– Ты – ангел. Ангел-хранитель. Я даю тебе гарантию, что все твои будущие клиенты влюбятся в тебя по уши.
Тюня смотрит на Нюрку в каске.
– Упаси бог, – говорит она. – Этого мне только не хватало.
– Насколько приятней, – видя прогресс, я развиваю успех, – вынырнув из гиперкнижки, впавшей в ступор, видеть не мою небритую рожу, а прелестное личико…
– Иди к черту, Снегирь.
– …цветок душистых прерий! Тюня, всё путем. Не боги горшки обжигают.
– Я медленно соображаю. У меня плохо со стилизацией. Я ошибаюсь с выбором «внешнего персонажа». Холмс? Я бы ввела Конана-варвара.
– Почему Конана?
– Конан-Дойль. Конан-варвар. Прямая ассоциативная связь.
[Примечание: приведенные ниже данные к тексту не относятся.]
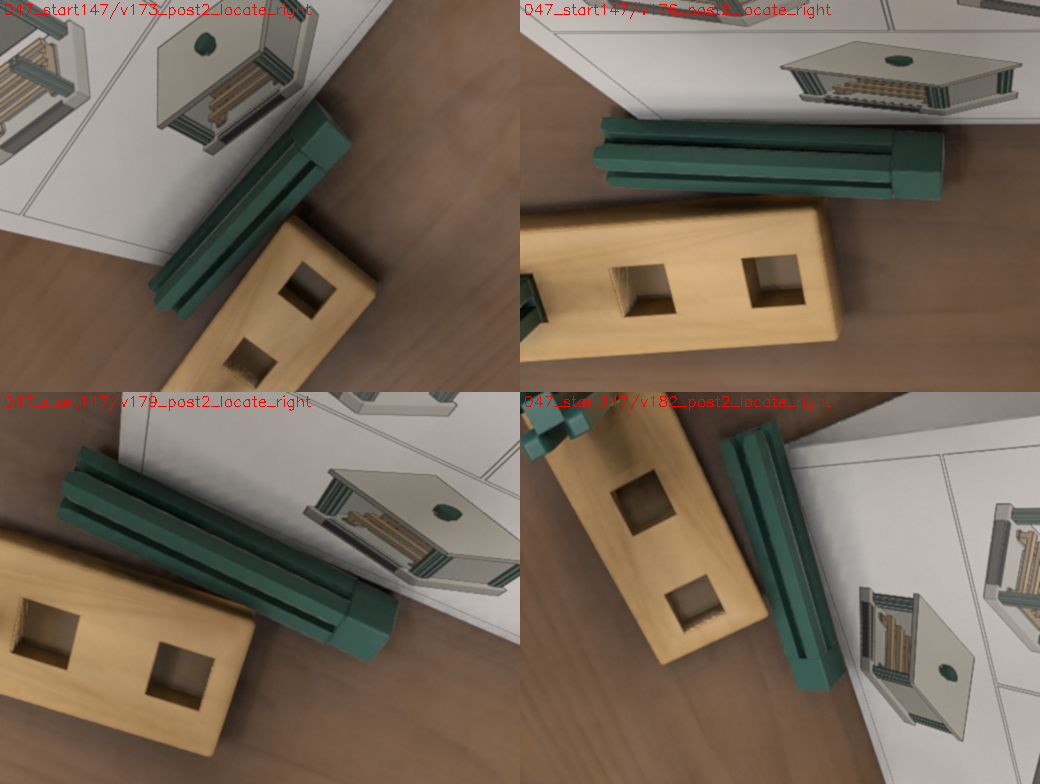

Я столбенею. К счастью, Тюня шутит.
– Отомри, Снегирь. Я вообще люблю чистую фабулу: пришел, увидел, победил.
– Вот! Победил!
– Сбавь пафос. Не верю.
В реплике Тюни звенит колокол имени Станиславского.
– К машине! – командую я.
– Что?
– Живо к машине! Бегом!
Она подчиняется. Втянув голову в плечи, Тюня садится к клавиатуре.
– Стучи!
– Что?
– Сама знаешь, что! Меньше думай!
Она трогает клавиши.
– Быстрей!
…на спинке стула висело летнее дамское пальто без подкладки, сшитое из полосатого альпака. Завидев Холмса с компанией, мистер Пфайфер…
– Хорошо, – украдкой я вытираю пот. – Очень хорошо.
…я – большая поклонница вашего литературного таланта, доктор. У меня имеется полное собрание…
Я знал, что она справится. Важней было заставить саму Тюню узнать об этом. Не поверить – узнать. Это не первый раз, когда она закатывает такую истерику. Но раньше истерики были ярче, а результаты – хуже.
– Ну и дурак, – невпопад отвечает Тюня.
Я выстраиваю цепь ассоциаций. Мне нравится.
Глава пятая
За кулисами театров: анатомического и военного
1. Полубездарная пустяковина
– Смотрите! – неожиданно воскликнул Том, указывая рукой на огромное, в половину стены, окно ресторации, принадлежавшей отелю «Лайм Гест Хаус». – Мутоскоп!
Сообразив, что ошибся, грузчик побагровел от смущения и сделал неуклюжую попытку исправить положение:
– Ну, этот… Человек-невидимка!
– Нет, Том, вы правы, – Холмс задумчиво смотрел в указанном направлении. – Это действительно мутоскоп. Или, если угодно, человек-мутоскоп.
В ресторации кушал свой поздний завтрак Майкл Пфайфер, представитель «Эмэрикен Мутоскоп энд Биограф». За воротник, расстегнув верхнюю пуговичку, он заправил белую накрахмаленную салфетку – видимо, надеялся стать похожим на истинного англичанина. В этом Пфайер не преуспел, но весь вид его, лоснящийся от удовольствия, говорил о прекрасном настроении.
Напротив синематографиста сидела прелестная девушка – или, скорее, молодая женщина лет двадцати с небольшим, в прогулочном платье свободного кроя. Белая матовая кожа, каштановые волосы, уложенные в два узла, свежий, младенческий румянец на щеках делали красавицу похожей на ангела. Рядом со спутницей Пфайфера на спинке стула висело летнее дамское пальто без подкладки, сшитое из полосатого альпака.